Eastern redcedars have small, woody, brown growths of twigs from the fungus that grow slowly each year. These look like little deformed golf balls with many tiny dimples on the surface. The galls could range from three-eighths of an inch to over an inch in diameter. The galls sit for almost the entire year and are very inconspicuous. Following a warm rain in the spring, those little dimples on the galls produce multiple orange telial horns that are gelatinous and cover the gall completely. They look like floppy flower petals or slimy fingers. The orange color of the telial horns can vary from intense to a pale orange. With dry weather, the telial horns dry up and drop off.

Depending on the length of the warm rains, the telial horns could last hours or days. If it was only a short time, the galls will produce more telial horns so it could be possible to see several appearances of the colorful telial horns. During the period that the telial horns are present, basidiospores are produced and float away on the damp air. These are the fruiting bodies needed to reproduce the fungus. If they settle on apple or crabapple leaves, the next half of the story starts. Leaves will develop yellow, orange and red spots and could possibly defoliate later in the season.
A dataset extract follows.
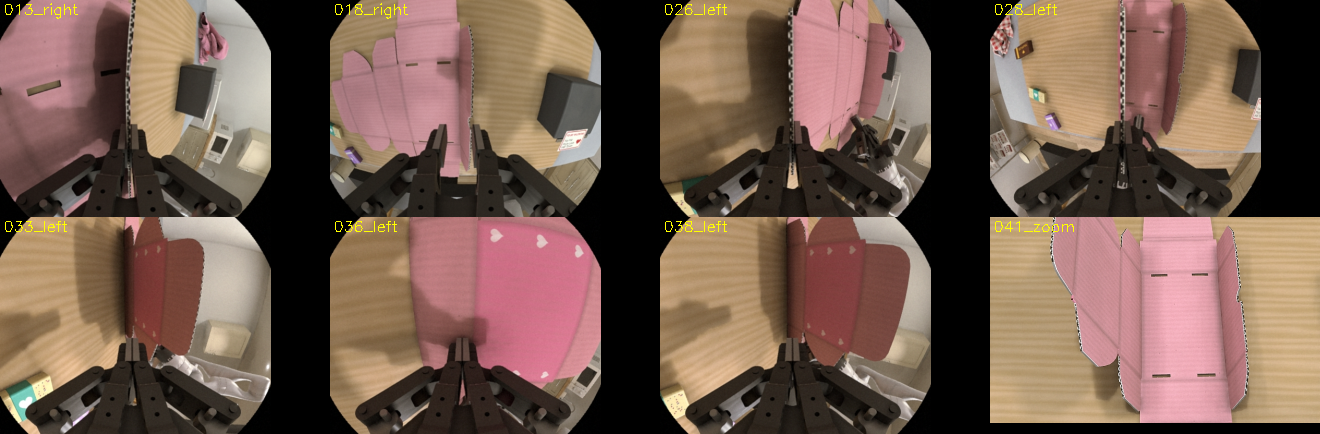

Owners of eastern redcedars can try to control cedar-apple rust by picking off the little woody golf balls that are home to the fungus. Then it’s the old “B or B treatment:” burn or bury them. Apple and crabapple owners within several miles of you will be thankful.

In many areas of Michigan, the orange telial spores have only appeared for a day or two because of rain patterns. Smart gardeners don’t get too excited about cedar-apple rust on eastern redcedars, but there may be more colorful activities yet to come. After the next rain, look to the eastern redcedars for possible orange starfish visitors.